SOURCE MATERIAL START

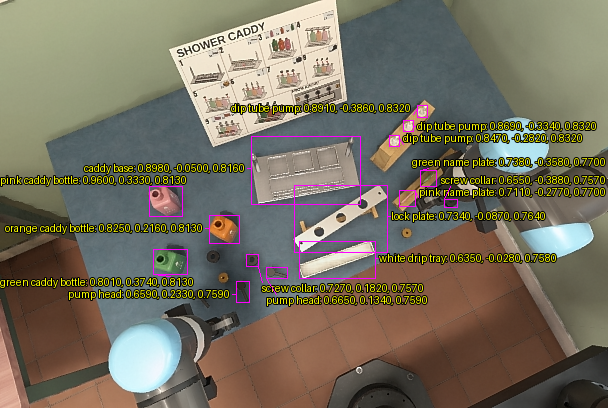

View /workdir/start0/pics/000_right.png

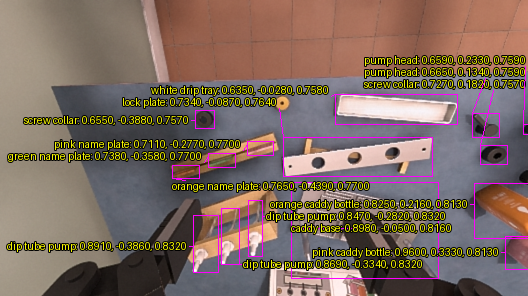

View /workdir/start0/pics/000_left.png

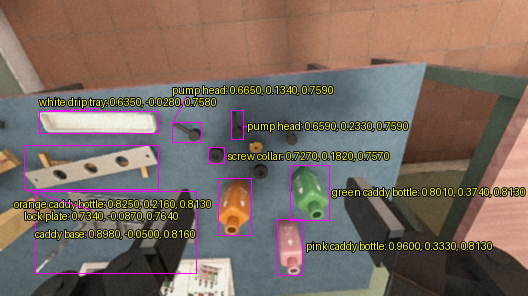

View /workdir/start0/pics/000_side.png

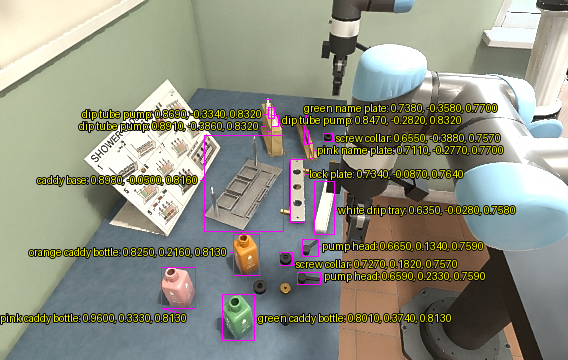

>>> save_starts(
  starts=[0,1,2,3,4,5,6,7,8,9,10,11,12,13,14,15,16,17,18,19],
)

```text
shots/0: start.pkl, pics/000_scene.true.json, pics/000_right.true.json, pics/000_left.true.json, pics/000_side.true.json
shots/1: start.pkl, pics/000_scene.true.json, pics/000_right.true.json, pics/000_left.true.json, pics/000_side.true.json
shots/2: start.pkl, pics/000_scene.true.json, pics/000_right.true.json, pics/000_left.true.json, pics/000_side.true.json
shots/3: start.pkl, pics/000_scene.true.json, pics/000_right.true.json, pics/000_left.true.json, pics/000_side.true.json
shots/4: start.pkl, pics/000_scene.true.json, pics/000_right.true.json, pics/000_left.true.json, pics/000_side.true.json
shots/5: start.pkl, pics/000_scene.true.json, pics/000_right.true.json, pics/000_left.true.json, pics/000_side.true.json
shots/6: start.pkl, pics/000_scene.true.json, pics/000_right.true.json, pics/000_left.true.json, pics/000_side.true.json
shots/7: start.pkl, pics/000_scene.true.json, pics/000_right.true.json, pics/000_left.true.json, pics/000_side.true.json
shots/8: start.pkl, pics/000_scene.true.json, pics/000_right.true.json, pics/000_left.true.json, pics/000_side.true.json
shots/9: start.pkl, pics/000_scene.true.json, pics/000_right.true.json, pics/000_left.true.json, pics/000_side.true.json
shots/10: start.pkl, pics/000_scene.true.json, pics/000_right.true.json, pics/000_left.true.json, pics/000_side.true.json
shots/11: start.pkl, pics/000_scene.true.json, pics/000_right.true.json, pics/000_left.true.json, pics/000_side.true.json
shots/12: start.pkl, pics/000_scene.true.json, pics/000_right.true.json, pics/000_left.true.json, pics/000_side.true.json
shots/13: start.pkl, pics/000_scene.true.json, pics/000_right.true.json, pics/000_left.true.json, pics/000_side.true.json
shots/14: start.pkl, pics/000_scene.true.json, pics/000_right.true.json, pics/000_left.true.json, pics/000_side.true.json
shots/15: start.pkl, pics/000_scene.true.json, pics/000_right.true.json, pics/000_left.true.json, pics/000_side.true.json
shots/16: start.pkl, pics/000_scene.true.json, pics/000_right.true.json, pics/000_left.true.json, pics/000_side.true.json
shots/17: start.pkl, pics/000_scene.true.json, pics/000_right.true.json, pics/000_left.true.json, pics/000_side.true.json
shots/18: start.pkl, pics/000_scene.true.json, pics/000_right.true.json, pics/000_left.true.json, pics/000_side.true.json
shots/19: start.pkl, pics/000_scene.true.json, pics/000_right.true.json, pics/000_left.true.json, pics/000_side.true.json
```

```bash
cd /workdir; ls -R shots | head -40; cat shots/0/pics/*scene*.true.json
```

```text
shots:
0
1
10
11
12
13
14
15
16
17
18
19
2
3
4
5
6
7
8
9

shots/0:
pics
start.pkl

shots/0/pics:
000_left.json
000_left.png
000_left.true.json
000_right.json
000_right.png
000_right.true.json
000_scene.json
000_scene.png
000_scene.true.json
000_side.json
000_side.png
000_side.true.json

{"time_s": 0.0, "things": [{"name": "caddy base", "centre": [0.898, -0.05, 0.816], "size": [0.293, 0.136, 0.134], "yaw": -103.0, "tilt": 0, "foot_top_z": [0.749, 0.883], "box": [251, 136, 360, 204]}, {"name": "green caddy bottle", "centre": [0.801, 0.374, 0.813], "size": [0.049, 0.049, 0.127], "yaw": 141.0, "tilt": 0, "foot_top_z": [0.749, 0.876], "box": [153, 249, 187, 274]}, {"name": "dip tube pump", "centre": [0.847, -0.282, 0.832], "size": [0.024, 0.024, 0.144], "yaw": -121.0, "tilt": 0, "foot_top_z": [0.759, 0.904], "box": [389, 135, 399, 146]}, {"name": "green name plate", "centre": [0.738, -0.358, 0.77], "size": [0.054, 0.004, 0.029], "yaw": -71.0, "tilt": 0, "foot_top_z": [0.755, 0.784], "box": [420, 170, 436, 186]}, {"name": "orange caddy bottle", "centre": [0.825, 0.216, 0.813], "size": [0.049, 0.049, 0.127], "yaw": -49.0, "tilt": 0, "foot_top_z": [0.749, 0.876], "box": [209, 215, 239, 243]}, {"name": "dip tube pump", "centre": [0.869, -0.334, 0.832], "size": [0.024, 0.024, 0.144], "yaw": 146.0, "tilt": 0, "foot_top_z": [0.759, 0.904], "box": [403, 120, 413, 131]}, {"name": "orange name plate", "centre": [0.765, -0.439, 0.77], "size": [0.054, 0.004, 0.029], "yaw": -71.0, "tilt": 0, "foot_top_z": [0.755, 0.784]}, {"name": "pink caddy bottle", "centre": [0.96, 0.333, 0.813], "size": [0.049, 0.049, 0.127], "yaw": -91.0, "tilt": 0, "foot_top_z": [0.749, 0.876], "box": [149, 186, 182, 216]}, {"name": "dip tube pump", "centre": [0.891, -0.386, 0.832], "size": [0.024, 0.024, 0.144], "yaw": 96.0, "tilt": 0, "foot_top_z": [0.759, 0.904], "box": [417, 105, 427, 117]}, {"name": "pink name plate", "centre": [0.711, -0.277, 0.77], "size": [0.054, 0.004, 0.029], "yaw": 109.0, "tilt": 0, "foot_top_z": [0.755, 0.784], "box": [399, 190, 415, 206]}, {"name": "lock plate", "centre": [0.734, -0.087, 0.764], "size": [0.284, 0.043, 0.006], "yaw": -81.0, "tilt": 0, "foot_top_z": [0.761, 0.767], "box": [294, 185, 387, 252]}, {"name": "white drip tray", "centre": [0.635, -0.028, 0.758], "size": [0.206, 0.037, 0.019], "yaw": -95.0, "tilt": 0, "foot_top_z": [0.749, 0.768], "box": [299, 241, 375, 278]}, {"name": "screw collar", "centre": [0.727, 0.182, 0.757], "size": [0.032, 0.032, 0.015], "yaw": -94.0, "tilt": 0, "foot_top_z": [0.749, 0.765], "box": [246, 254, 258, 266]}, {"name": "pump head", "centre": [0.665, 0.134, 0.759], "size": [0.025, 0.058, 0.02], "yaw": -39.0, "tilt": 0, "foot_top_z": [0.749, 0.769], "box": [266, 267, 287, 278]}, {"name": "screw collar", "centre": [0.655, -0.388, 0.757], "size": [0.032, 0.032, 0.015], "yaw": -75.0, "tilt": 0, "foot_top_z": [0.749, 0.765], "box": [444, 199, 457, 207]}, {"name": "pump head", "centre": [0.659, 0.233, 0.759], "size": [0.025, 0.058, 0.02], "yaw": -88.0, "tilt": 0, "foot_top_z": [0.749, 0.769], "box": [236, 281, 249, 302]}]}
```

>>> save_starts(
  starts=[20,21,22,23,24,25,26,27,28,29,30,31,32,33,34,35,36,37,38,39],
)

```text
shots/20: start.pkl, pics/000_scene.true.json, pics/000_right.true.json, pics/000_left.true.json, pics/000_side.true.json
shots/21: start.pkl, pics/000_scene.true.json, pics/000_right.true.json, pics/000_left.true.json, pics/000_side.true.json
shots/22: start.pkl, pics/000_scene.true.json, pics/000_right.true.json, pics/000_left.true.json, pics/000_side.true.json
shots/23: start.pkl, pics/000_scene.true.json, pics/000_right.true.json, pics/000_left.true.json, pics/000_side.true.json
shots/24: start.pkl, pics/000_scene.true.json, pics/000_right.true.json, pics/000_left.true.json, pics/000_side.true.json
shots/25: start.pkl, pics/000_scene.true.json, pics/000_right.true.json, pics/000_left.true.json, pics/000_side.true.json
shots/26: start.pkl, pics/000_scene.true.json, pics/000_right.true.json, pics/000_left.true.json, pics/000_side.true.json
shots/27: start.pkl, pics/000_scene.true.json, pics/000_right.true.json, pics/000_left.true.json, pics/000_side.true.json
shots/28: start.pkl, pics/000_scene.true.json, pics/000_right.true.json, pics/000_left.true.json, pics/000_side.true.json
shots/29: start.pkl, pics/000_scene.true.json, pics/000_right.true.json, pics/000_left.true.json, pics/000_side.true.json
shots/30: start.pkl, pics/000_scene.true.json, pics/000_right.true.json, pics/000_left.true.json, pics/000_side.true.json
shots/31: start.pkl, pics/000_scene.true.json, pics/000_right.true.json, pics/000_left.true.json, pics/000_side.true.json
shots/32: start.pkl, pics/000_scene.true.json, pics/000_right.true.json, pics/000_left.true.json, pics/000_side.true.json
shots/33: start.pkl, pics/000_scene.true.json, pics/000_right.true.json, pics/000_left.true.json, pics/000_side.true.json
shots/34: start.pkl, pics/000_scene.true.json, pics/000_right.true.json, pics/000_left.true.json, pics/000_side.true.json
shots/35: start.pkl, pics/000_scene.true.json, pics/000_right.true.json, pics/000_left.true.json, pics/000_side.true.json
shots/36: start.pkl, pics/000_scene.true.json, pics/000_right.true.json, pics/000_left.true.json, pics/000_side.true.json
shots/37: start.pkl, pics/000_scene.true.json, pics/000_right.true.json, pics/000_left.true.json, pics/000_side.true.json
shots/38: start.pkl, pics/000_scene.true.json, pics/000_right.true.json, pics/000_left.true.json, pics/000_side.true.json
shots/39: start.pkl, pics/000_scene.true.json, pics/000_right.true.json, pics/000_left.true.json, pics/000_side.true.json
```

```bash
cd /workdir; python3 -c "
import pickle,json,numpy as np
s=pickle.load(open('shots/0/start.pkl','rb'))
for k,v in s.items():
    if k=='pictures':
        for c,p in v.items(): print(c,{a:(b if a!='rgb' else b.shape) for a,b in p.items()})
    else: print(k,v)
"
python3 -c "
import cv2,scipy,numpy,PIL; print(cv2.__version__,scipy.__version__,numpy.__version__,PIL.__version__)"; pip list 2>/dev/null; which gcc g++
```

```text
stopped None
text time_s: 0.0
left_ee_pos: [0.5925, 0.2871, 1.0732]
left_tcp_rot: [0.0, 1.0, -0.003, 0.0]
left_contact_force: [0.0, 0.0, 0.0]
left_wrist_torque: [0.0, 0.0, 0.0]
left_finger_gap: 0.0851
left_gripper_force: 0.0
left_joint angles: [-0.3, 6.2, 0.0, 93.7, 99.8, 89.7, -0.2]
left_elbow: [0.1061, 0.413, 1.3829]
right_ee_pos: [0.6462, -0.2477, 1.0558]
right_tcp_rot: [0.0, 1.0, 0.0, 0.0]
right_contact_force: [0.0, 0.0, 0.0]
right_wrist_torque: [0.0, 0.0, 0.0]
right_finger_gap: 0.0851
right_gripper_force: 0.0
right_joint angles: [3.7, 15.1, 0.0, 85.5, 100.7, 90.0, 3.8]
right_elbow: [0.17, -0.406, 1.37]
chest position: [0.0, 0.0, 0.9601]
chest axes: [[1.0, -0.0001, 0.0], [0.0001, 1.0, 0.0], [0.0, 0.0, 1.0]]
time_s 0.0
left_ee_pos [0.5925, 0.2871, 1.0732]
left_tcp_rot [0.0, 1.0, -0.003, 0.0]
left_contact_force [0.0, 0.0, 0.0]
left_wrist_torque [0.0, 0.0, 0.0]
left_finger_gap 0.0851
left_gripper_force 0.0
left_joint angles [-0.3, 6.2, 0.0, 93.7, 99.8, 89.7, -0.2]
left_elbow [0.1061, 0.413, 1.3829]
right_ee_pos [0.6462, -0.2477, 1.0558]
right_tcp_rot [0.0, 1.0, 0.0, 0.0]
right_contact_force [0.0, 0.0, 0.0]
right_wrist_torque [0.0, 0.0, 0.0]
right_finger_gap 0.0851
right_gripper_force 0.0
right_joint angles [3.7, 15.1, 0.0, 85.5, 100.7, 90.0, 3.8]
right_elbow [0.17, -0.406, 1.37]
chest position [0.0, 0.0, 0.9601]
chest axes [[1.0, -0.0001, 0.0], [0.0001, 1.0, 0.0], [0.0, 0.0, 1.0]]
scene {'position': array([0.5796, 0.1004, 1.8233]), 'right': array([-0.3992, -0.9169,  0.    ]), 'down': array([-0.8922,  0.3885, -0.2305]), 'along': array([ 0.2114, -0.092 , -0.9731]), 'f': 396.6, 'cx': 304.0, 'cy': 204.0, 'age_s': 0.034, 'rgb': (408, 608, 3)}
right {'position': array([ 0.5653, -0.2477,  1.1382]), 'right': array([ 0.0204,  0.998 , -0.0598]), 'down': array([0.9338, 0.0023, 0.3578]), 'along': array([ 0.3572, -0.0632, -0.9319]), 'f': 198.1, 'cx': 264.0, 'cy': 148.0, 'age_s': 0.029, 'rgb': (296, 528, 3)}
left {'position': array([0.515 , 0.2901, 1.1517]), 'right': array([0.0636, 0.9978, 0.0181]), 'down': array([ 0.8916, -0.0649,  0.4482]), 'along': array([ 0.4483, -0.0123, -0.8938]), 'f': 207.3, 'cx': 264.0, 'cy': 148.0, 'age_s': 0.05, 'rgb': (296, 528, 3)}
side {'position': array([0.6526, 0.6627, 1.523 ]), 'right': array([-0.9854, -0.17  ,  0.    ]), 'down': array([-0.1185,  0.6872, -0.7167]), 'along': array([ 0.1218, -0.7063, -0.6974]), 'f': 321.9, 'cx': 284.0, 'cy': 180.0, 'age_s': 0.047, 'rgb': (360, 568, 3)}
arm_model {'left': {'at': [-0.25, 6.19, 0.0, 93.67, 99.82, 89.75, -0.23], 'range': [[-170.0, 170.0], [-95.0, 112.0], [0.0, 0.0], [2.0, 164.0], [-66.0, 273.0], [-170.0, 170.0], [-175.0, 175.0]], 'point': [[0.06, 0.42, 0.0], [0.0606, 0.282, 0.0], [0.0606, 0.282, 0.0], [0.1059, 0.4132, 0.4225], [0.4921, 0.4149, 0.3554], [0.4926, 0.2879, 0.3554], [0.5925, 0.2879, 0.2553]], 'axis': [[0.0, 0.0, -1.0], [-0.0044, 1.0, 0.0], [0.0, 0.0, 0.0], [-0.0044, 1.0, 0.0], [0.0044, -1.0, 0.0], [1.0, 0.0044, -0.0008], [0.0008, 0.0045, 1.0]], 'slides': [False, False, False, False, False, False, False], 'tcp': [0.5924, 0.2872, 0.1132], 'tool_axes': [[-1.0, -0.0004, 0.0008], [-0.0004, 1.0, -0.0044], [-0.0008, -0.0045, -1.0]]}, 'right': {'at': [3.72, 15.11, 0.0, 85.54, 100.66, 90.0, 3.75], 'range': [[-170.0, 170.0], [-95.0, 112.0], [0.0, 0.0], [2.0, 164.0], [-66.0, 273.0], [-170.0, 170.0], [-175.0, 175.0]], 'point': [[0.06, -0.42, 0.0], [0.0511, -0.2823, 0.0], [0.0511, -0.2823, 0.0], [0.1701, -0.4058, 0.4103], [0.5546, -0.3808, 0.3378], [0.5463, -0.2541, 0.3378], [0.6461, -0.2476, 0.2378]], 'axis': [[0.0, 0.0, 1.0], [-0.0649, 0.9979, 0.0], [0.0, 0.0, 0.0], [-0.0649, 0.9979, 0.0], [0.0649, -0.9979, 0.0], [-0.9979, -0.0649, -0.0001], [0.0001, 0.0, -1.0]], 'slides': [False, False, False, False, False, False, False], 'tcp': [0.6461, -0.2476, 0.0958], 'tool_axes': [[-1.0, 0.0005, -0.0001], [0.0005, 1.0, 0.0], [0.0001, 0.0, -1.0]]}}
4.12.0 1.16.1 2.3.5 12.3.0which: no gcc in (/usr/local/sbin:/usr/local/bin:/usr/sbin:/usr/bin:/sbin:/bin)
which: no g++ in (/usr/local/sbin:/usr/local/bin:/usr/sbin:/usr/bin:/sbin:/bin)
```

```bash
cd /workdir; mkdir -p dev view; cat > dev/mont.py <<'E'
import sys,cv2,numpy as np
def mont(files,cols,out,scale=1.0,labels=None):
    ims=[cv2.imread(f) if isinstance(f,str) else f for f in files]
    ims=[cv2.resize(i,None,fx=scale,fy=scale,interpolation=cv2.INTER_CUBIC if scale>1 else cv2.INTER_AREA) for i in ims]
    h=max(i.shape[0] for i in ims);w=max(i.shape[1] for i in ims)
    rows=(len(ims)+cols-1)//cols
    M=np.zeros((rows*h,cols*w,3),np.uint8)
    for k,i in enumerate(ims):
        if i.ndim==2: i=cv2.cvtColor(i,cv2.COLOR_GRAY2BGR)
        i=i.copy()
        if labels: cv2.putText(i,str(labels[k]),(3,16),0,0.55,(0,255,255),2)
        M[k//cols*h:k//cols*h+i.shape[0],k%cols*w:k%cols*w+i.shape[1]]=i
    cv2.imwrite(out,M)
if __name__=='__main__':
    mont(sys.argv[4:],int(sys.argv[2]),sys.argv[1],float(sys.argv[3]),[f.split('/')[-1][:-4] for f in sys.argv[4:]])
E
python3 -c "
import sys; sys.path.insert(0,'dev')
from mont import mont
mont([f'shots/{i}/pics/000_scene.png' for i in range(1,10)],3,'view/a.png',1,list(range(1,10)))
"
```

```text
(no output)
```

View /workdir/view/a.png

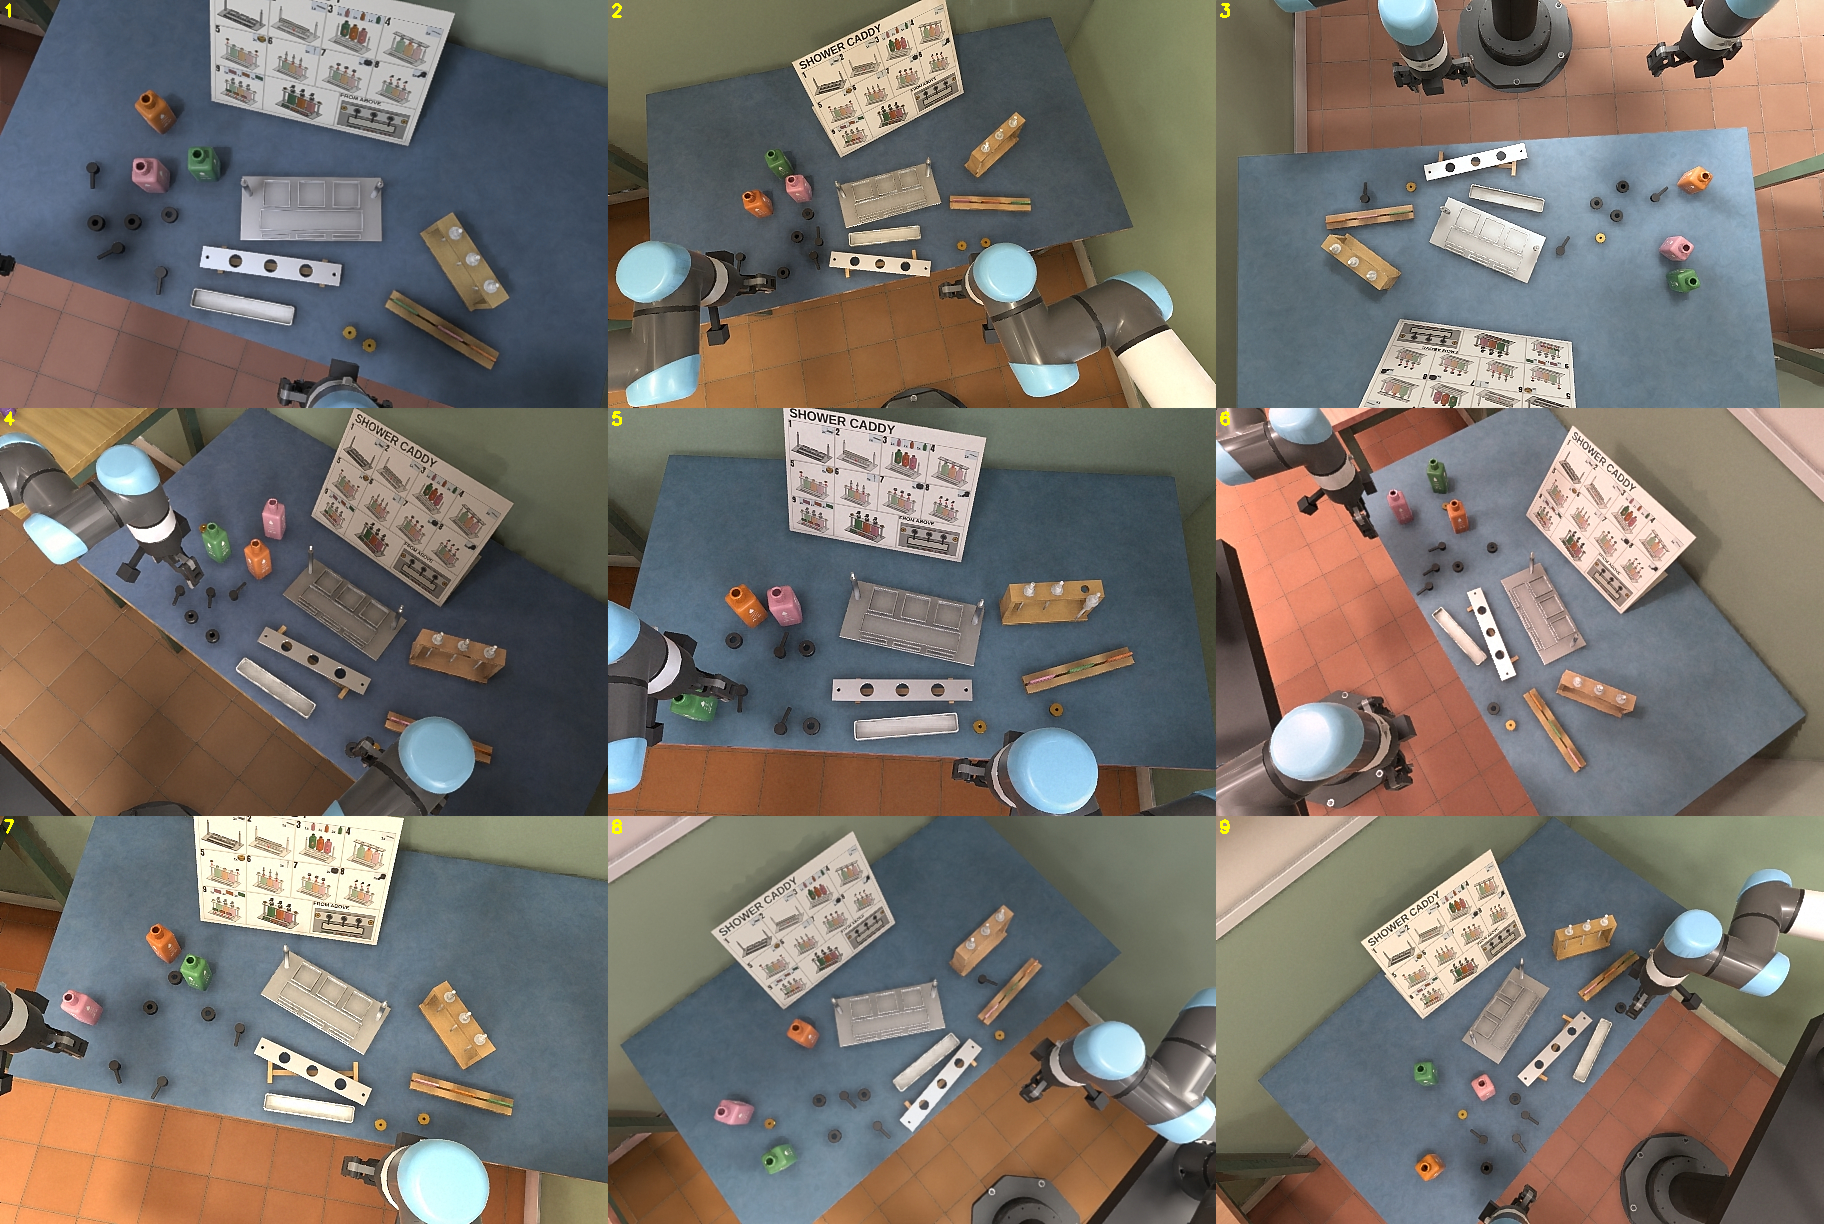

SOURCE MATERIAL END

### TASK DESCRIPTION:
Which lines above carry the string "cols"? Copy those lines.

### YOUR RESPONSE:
def mont(files,cols,out,scale=1.0,labels=None):
    rows=(len(ims)+cols-1)//cols
    M=np.zeros((rows*h,cols*w,3),np.uint8)
        M[k//cols*h:k//cols*h+i.shape[0],k%cols*w:k%cols*w+i.shape[1]]=i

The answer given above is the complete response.